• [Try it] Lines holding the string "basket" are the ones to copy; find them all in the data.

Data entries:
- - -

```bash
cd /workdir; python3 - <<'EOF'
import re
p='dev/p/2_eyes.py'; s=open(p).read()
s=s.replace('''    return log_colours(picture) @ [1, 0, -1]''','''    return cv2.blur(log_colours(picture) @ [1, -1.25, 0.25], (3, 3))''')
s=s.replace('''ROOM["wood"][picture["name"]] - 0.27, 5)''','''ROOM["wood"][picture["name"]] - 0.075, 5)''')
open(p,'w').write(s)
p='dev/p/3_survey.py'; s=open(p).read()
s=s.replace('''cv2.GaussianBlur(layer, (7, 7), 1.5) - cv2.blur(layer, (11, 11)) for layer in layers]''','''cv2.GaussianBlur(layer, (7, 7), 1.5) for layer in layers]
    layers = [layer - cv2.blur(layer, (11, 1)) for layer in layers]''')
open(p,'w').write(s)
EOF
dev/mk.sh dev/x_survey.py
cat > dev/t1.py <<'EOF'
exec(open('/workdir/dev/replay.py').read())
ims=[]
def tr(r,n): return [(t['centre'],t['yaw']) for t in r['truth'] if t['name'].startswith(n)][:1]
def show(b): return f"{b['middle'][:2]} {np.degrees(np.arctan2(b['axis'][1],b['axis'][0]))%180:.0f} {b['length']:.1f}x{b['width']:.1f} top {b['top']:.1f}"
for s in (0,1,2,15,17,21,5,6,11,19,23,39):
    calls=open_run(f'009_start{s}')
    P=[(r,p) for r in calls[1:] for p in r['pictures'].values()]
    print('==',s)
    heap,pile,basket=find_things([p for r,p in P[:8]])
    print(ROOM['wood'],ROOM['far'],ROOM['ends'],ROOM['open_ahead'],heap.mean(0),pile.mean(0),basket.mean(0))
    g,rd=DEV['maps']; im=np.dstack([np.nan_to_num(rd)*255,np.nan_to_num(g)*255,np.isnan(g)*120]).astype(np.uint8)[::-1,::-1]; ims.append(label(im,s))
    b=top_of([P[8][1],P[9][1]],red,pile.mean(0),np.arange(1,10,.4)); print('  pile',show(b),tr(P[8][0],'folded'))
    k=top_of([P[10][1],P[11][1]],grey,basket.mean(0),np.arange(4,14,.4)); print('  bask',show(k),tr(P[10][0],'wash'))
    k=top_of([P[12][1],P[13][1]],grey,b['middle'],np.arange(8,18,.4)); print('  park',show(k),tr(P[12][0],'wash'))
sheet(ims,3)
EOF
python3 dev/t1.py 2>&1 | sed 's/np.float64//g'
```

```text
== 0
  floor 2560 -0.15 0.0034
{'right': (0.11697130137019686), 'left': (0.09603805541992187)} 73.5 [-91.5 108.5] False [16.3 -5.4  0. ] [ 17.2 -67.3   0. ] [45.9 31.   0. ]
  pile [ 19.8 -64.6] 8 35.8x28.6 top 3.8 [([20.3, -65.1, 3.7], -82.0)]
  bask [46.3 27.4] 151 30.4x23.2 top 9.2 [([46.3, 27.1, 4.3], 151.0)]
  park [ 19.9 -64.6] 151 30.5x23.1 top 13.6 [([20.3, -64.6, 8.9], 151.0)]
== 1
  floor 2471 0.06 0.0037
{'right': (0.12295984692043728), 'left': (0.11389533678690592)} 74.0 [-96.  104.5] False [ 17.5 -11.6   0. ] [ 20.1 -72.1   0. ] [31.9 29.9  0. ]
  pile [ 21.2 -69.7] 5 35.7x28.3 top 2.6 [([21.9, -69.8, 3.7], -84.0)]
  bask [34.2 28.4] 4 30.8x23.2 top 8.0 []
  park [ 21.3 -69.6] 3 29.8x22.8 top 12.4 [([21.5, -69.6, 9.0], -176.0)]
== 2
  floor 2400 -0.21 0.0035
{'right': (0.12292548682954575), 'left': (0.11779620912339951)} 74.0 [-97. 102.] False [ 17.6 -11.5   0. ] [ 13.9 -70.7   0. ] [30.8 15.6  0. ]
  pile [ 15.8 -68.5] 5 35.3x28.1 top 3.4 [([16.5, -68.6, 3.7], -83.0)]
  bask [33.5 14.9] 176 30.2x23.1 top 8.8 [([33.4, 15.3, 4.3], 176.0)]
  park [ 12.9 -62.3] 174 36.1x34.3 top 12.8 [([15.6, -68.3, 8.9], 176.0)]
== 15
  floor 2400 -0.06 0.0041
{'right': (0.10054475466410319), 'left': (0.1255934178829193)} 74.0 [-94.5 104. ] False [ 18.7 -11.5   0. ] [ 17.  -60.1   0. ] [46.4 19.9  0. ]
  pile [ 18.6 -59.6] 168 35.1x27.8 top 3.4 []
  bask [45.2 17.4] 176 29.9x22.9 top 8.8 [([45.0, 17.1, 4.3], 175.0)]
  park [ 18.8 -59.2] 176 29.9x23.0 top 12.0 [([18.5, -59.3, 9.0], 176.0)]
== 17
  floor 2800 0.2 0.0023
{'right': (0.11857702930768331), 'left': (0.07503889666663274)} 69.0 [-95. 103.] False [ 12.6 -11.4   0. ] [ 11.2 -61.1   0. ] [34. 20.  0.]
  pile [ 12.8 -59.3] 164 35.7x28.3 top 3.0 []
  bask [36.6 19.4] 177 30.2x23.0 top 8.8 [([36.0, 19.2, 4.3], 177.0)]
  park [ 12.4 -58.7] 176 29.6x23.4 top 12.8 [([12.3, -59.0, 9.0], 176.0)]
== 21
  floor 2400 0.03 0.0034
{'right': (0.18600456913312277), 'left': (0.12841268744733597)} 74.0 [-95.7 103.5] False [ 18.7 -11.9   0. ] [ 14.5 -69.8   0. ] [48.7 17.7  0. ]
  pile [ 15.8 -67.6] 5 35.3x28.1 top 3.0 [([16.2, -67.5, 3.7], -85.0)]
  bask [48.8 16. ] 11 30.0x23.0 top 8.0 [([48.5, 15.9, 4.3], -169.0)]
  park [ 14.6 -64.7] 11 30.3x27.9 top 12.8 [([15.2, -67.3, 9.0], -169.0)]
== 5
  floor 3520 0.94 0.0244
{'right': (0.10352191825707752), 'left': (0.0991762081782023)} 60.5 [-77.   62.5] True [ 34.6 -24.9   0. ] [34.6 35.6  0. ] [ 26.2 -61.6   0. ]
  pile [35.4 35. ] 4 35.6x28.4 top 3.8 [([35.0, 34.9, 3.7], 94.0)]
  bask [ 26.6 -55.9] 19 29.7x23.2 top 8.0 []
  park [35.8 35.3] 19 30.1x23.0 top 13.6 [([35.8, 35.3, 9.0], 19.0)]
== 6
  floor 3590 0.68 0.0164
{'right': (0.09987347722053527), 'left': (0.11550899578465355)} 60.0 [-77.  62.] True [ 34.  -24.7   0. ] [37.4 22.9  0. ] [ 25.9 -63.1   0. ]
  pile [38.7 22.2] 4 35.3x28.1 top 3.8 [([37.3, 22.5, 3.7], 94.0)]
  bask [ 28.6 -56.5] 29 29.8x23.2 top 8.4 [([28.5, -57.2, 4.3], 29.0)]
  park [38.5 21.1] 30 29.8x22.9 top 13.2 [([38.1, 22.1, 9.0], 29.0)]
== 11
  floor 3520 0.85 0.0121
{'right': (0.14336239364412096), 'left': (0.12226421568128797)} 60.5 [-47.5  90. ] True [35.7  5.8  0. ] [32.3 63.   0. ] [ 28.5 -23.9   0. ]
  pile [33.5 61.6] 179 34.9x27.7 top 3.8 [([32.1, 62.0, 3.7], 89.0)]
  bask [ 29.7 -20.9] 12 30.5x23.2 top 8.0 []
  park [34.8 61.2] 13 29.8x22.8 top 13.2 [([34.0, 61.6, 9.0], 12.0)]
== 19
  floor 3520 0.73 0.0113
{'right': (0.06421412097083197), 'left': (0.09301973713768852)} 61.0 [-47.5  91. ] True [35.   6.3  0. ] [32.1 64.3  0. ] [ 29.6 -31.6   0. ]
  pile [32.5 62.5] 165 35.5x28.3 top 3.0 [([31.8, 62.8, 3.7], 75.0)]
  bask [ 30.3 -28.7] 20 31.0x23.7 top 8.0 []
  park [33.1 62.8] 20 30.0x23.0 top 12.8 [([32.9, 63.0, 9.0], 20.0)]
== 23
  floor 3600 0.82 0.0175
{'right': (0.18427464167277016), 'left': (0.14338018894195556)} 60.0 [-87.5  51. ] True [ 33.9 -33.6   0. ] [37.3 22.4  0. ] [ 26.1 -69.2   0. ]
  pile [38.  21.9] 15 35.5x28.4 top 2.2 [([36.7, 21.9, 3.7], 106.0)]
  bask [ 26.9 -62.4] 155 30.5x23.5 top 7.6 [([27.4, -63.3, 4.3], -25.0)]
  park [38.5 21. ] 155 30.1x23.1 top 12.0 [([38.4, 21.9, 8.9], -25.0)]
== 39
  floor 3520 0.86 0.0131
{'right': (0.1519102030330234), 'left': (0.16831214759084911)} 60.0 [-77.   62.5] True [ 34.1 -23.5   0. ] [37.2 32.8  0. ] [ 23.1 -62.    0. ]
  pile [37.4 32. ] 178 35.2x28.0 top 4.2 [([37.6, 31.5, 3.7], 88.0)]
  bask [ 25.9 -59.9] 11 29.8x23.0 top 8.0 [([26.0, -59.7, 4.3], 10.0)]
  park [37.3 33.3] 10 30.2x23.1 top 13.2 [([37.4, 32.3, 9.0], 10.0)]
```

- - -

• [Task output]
    heap,pile,basket=find_things([p for r,p in P[:8]])
    print(ROOM['wood'],ROOM['far'],ROOM['ends'],ROOM['open_ahead'],heap.mean(0),pile.mean(0),basket.mean(0))
    k=top_of([P[10][1],P[11][1]],grey,basket.mean(0),np.arange(4,14,.4)); print('  bask',show(k),tr(P[10][0],'wash'))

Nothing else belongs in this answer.